The easiest way is to leave the zone valve installed and not remove it.  Just plug it.  I’ll tell you how to do that first.

Identify the valve.  Now you need to figure out which of the sprinkler zone valves is the one you want to remove.  Hopefully you know where the valves are.  If not, see the article on how to find missing valves.   To determine which valve you want to remove, you manually turn on the zone valves (without using the control box) and see which one turns on the sprinkler you want to remove.  On top of your zone valves is a solenoid, written on it you will see ON/OFF arrows.  Turn the solenoid in the “ON” direction about 1/4 turn or so.  This should open the valve and the sprinklers should come on.  Note: Some valves have a lever that turns them on and off, some have a bleed screw you partially turn to make them manually open.  Each valve make and model is a little different, so you may have to use some deductive skills to figure out how to manually open your valve.  By turning them on one at a time you should be able to determine which valve operates the sprinklers you want to remove.  When finished, turn off the valve by by reversing the procedure you used to turn it on.  If your valve uses a bleed screw to open it, DO NOT completely remove the bleed screw.  Just unscrew it slowly until the valve turns on.

Typical sprinkler zone valves.
Typical sprinkler zone valves.

3. Now that you know which valve you want to remove, carefully dig the dirt away from the valve and expose the pipe on the downstream side of the zone valve. If you clear the dirt off the top of the zone valve it should have a flow direction arrow someplace on the valve body that points toward the outlet side.  (It may be on the side of the valve, using a small mirror makes it easier to find it.)

Once you know which direction the water flows through the valve, cut out a short section of the pipe right after the valve.
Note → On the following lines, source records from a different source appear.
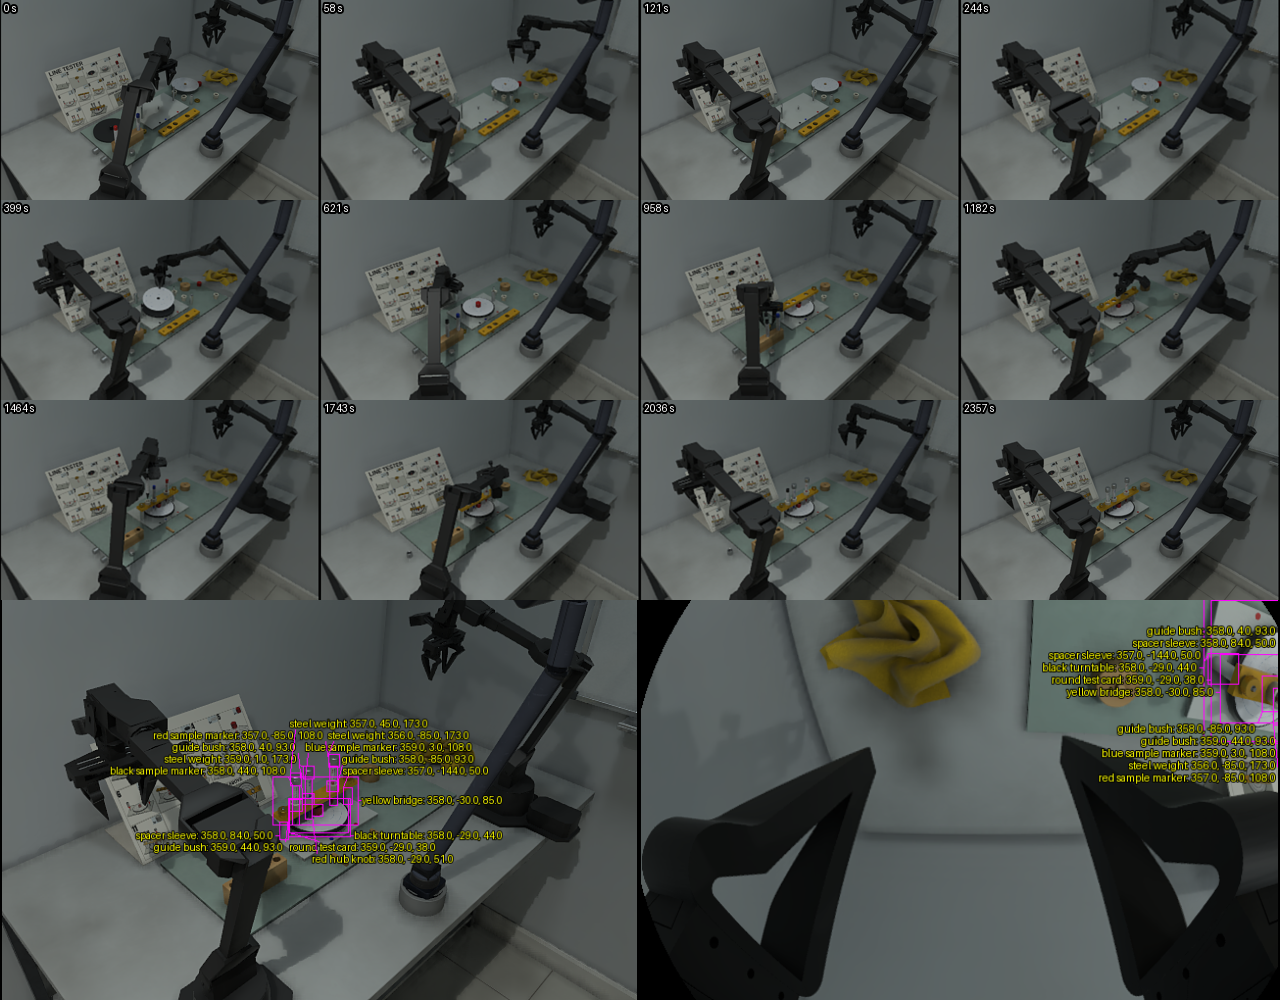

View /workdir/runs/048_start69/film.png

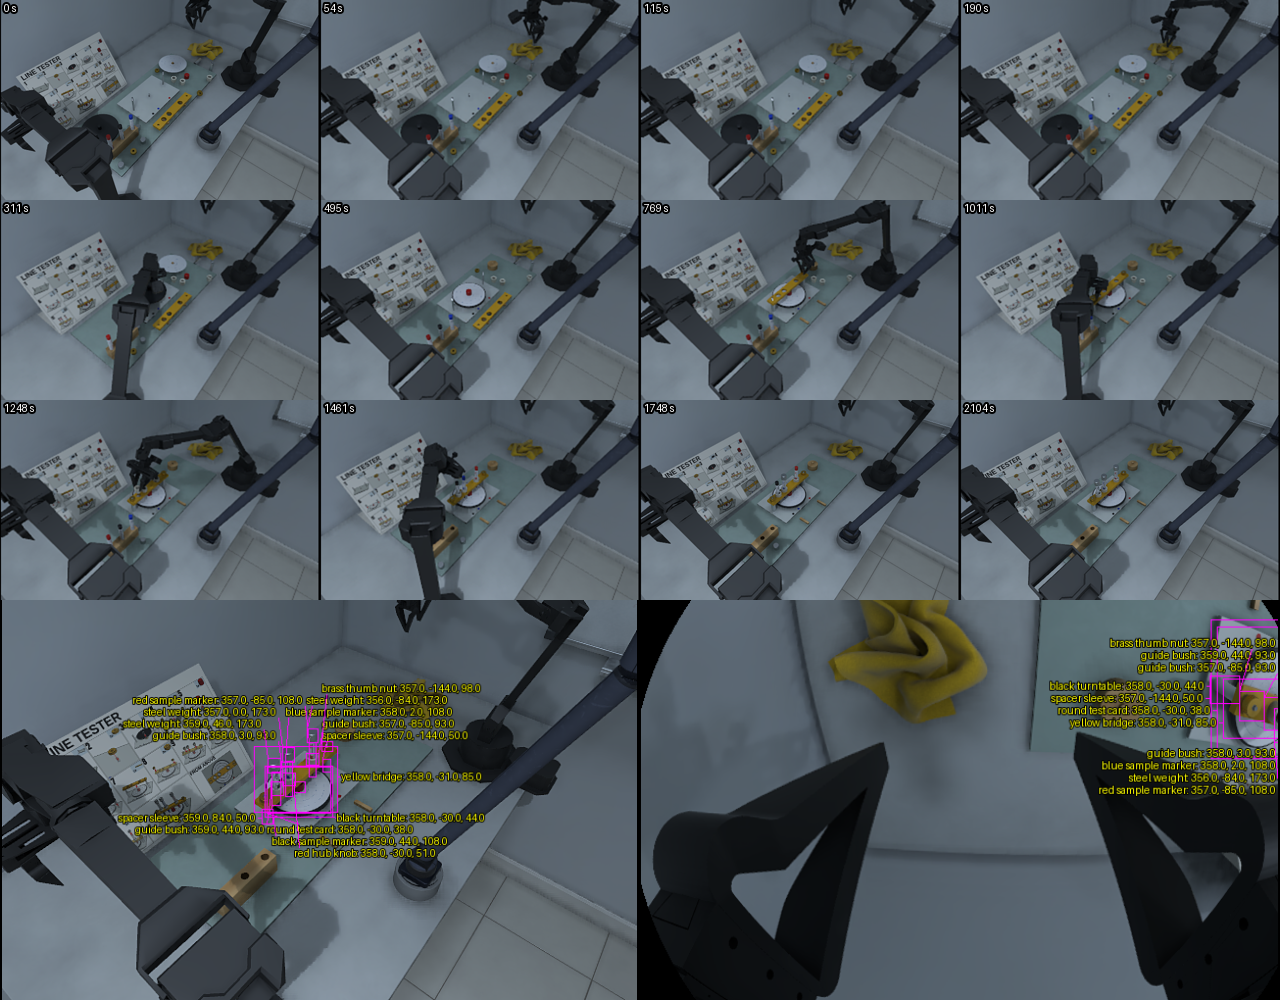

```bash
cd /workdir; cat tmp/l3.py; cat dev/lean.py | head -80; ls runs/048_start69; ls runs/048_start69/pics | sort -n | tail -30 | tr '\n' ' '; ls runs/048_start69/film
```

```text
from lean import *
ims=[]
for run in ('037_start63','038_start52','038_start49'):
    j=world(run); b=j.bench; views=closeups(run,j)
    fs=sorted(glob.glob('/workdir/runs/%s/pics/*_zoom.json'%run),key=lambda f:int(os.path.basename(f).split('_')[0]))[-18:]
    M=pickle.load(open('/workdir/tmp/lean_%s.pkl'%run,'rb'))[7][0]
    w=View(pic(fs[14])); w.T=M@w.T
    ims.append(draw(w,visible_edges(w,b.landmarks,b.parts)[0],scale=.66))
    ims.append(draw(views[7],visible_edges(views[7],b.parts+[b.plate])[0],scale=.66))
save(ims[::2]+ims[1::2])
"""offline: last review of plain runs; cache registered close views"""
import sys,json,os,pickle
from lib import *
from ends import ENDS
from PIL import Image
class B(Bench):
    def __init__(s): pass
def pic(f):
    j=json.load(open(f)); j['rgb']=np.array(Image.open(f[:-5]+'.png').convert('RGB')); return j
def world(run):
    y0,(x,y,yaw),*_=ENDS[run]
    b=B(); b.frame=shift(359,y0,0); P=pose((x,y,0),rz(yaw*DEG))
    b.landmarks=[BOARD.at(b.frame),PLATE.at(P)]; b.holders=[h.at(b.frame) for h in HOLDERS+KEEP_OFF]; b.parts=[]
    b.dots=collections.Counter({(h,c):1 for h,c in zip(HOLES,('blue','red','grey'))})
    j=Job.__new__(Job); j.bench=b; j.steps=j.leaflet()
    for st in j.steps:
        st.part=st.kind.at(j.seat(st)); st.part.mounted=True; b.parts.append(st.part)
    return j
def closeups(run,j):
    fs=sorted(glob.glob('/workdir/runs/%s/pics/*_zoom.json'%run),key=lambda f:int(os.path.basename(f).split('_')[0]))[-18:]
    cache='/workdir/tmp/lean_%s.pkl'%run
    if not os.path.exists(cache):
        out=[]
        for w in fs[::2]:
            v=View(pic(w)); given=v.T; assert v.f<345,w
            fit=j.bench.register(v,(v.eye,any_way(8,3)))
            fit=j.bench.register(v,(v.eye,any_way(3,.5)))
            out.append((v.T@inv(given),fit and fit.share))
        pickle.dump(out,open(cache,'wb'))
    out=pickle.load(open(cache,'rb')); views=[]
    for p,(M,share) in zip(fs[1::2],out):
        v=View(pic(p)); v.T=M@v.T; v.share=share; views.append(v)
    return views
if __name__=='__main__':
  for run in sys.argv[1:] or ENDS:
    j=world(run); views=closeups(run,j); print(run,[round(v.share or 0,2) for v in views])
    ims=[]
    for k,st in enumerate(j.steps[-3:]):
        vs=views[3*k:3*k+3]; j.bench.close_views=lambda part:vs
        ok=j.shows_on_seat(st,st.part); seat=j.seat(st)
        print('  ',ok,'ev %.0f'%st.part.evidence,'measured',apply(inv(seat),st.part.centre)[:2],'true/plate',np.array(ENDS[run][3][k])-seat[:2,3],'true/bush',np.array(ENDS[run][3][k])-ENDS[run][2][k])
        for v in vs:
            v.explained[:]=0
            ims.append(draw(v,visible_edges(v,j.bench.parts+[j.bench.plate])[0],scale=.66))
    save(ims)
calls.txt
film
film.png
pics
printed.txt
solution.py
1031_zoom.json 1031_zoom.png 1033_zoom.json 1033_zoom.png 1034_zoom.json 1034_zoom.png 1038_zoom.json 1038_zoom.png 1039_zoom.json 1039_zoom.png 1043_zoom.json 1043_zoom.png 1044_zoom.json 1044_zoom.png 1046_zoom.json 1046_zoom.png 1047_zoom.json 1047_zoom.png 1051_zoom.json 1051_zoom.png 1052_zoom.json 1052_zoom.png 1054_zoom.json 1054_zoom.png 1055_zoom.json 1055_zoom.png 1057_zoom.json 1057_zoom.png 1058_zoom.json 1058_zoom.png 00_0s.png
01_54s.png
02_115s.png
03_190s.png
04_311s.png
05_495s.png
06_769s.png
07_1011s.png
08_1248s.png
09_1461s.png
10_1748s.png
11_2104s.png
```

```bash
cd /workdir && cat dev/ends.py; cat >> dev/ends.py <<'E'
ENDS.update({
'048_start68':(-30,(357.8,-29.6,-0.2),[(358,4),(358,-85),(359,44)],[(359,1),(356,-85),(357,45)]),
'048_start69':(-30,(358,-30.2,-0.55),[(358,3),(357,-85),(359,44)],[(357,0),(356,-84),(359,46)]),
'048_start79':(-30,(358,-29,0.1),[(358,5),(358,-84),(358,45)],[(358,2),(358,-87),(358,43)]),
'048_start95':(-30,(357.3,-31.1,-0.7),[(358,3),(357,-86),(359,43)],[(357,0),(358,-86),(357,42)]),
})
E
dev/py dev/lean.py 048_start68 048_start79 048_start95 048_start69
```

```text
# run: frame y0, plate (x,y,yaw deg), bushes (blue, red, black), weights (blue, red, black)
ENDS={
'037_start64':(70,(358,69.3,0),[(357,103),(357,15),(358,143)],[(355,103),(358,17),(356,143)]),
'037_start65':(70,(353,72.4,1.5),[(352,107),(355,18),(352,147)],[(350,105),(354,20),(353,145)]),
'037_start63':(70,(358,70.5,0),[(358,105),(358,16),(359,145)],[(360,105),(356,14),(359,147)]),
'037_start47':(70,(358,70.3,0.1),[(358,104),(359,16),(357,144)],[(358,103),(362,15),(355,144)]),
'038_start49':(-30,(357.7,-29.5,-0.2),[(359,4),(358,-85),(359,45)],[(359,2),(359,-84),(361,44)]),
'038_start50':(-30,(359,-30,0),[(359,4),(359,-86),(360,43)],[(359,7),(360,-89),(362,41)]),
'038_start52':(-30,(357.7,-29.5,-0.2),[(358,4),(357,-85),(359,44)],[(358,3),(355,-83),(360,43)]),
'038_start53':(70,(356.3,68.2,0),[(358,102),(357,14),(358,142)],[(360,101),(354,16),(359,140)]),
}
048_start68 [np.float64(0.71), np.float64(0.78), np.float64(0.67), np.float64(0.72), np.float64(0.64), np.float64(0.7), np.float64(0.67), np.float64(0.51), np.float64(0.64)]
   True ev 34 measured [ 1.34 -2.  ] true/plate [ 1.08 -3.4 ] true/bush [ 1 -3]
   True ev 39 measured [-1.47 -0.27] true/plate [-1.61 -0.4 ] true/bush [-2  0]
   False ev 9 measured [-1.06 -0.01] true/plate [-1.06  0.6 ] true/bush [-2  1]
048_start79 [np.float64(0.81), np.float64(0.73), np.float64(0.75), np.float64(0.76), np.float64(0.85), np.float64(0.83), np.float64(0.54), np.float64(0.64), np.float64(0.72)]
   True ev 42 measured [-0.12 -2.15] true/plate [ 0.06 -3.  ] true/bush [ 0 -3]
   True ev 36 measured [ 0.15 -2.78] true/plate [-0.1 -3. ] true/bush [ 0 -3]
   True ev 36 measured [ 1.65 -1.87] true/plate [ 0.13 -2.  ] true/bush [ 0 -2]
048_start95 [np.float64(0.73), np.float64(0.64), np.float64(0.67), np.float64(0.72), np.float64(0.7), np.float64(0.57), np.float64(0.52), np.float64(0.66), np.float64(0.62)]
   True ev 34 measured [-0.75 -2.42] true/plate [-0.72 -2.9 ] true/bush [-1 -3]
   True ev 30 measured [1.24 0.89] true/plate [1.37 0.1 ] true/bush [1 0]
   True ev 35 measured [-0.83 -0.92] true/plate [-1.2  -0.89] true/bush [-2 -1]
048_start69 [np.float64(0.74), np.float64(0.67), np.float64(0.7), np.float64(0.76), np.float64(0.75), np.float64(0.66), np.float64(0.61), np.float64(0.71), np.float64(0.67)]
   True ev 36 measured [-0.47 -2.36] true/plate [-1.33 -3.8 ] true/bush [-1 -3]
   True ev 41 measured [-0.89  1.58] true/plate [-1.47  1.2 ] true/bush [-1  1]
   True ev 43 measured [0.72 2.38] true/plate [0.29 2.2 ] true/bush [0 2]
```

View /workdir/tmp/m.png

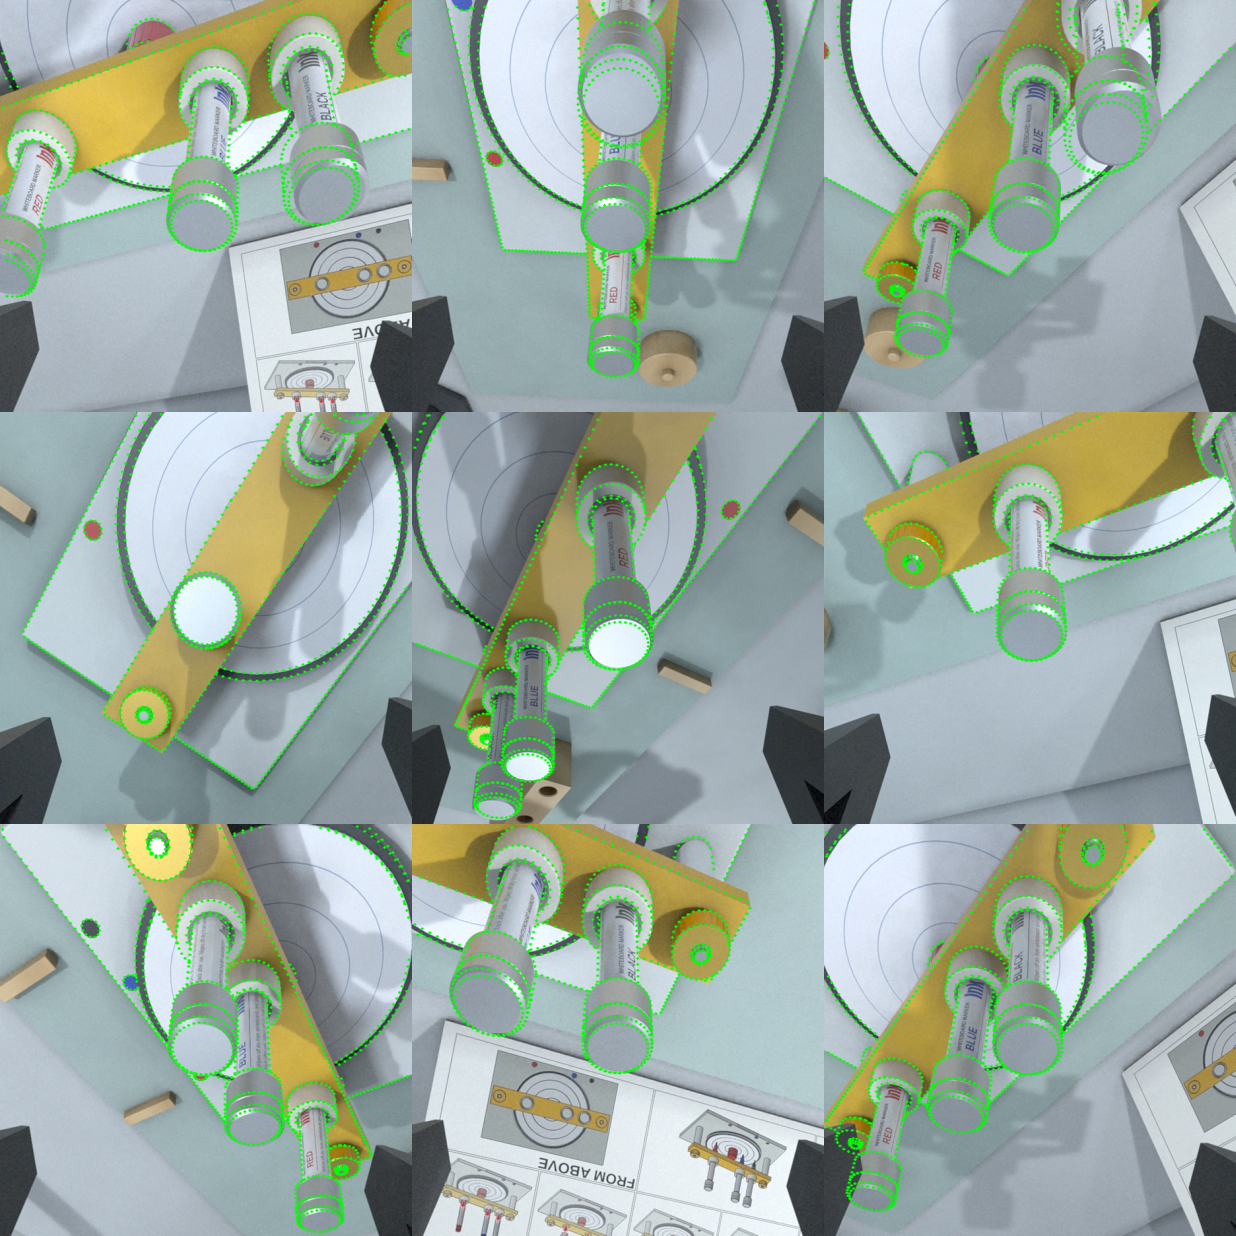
Water may squirt out when you make the first cut into the pipe, so be prepared to get some muddy water sprayed at you!   A lot of water may drain out when you cut the pipe, depending on how much water was in the pipes and the slope of your yard.   You may have to bail water out of the hole with a bucket to remove it.  With the pipe section removed you can now use a wrench to unscrew the remaining pipe from the valve outlet.  Take the pipe section you removed from the valve (with the threads on it) to a hardware store and buy a threaded plug of the same size and a roll of Teflon tape.  Wrap several layers of the Teflon tape sealant onto the threads of the plug and then put the plug into the valve outlet opening.  Hand tighten the plug, then use the wrench to tighten it another half turn.  Do not overtighten it, if you overtighten the plug the valve body may split open.  Now that valve zone is plugged off.  You can remove the wires for that valve from the controller if you wish.  Now remove any of the pipe or sprinklers you want from that valve zone.

You can remove the entire valve if you want to.  I didn’t have you remove the valve because that does not require you to turn off the water to the entire sprinkler system, which is easier for most homeowners to do themselves.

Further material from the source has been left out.